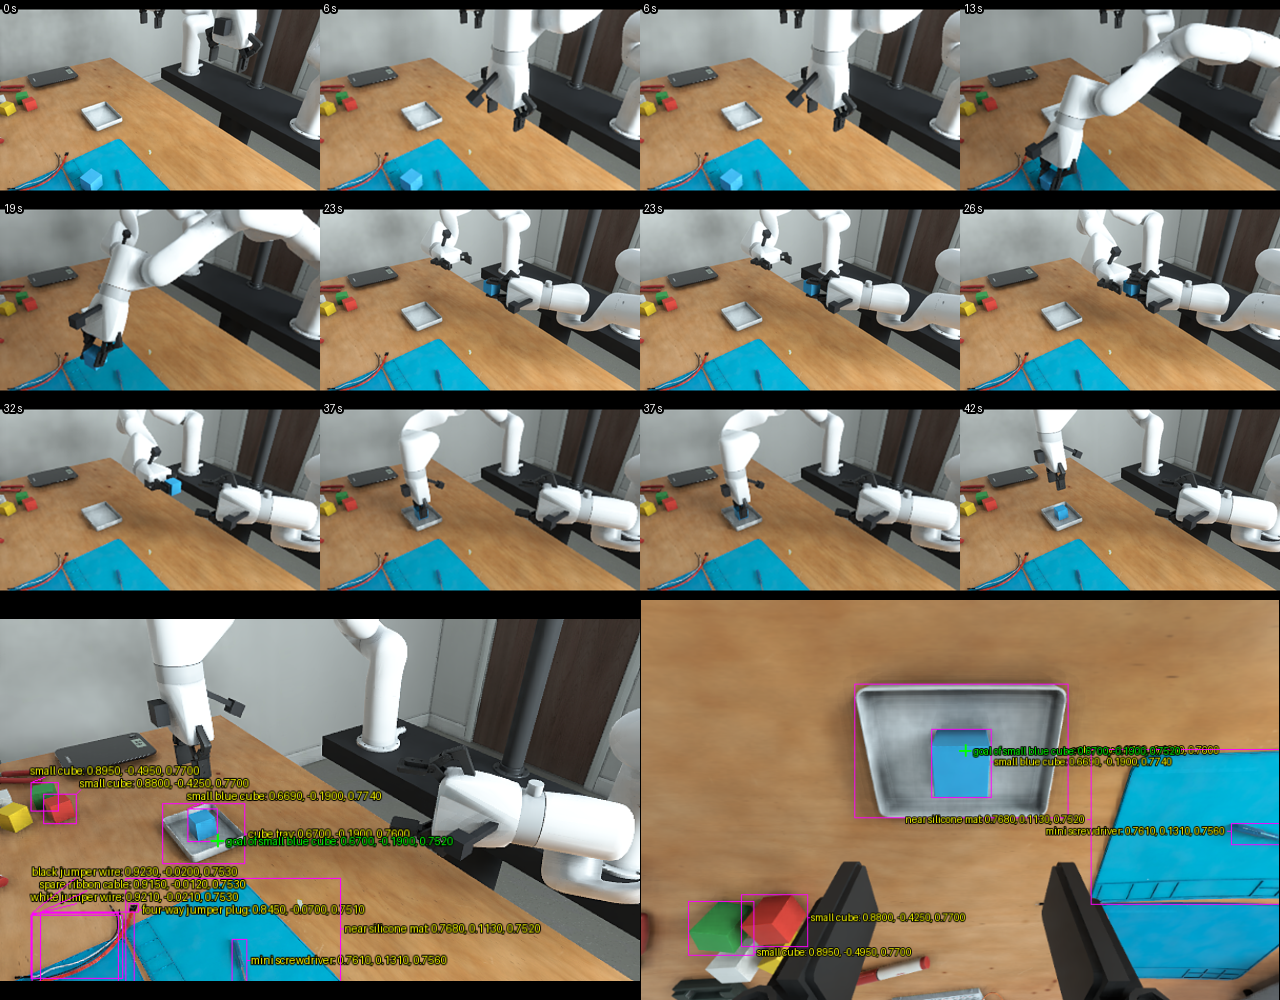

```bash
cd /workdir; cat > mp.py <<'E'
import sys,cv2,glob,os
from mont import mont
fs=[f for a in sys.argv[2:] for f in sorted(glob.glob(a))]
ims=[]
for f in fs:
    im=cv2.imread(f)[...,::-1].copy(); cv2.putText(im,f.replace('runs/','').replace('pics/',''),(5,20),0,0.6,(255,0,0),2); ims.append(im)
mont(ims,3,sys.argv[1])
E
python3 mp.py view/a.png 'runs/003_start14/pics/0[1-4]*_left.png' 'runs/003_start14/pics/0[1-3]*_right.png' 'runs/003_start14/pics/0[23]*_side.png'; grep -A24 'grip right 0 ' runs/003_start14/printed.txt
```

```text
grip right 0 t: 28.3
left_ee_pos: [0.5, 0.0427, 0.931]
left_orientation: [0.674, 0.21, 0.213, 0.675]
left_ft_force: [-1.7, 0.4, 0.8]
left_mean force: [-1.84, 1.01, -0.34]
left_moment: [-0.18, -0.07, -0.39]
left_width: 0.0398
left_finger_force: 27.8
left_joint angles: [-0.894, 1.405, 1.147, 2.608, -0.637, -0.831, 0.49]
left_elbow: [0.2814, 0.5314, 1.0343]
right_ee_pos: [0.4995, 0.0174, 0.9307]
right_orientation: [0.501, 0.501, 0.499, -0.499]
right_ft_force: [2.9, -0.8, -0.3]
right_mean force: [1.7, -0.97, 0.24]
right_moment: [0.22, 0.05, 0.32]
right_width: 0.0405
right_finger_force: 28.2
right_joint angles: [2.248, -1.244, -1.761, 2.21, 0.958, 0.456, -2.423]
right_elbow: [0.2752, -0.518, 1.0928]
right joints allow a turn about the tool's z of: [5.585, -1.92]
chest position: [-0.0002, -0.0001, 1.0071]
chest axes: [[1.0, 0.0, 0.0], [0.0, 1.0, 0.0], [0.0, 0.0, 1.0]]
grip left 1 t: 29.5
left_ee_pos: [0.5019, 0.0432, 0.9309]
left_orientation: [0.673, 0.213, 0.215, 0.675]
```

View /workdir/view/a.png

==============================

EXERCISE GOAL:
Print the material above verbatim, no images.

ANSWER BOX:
```bash
cd /workdir; cat > mp.py <<'E'
import sys,cv2,glob,os
from mont import mont
fs=[f for a in sys.argv[2:] for f in sorted(glob.glob(a))]
ims=[]
for f in fs:
    im=cv2.imread(f)[...,::-1].copy(); cv2.putText(im,f.replace('runs/','').replace('pics/',''),(5,20),0,0.6,(255,0,0),2); ims.append(im)
mont(ims,3,sys.argv[1])
E
python3 mp.py view/a.png 'runs/003_start14/pics/0[1-4]*_left.png' 'runs/003_start14/pics/0[1-3]*_right.png' 'runs/003_start14/pics/0[23]*_side.png'; grep -A24 'grip right 0 ' runs/003_start14/printed.txt
```

```text
grip right 0 t: 28.3
left_ee_pos: [0.5, 0.0427, 0.931]
left_orientation: [0.674, 0.21, 0.213, 0.675]
left_ft_force: [-1.7, 0.4, 0.8]
left_mean force: [-1.84, 1.01, -0.34]
left_moment: [-0.18, -0.07, -0.39]
left_width: 0.0398
left_finger_force: 27.8
left_joint angles: [-0.894, 1.405, 1.147, 2.608, -0.637, -0.831, 0.49]
left_elbow: [0.2814, 0.5314, 1.0343]
right_ee_pos: [0.4995, 0.0174, 0.9307]
right_orientation: [0.501, 0.501, 0.499, -0.499]
right_ft_force: [2.9, -0.8, -0.3]
right_mean force: [1.7, -0.97, 0.24]
right_moment: [0.22, 0.05, 0.32]
right_width: 0.0405
right_finger_force: 28.2
right_joint angles: [2.248, -1.244, -1.761, 2.21, 0.958, 0.456, -2.423]
right_elbow: [0.2752, -0.518, 1.0928]
right joints allow a turn about the tool's z of: [5.585, -1.92]
chest position: [-0.0002, -0.0001, 1.0071]
chest axes: [[1.0, 0.0, 0.0], [0.0, 1.0, 0.0], [0.0, 0.0, 1.0]]
grip left 1 t: 29.5
left_ee_pos: [0.5019, 0.0432, 0.9309]
left_orientation: [0.673, 0.213, 0.215, 0.675]
```

View /workdir/view/a.png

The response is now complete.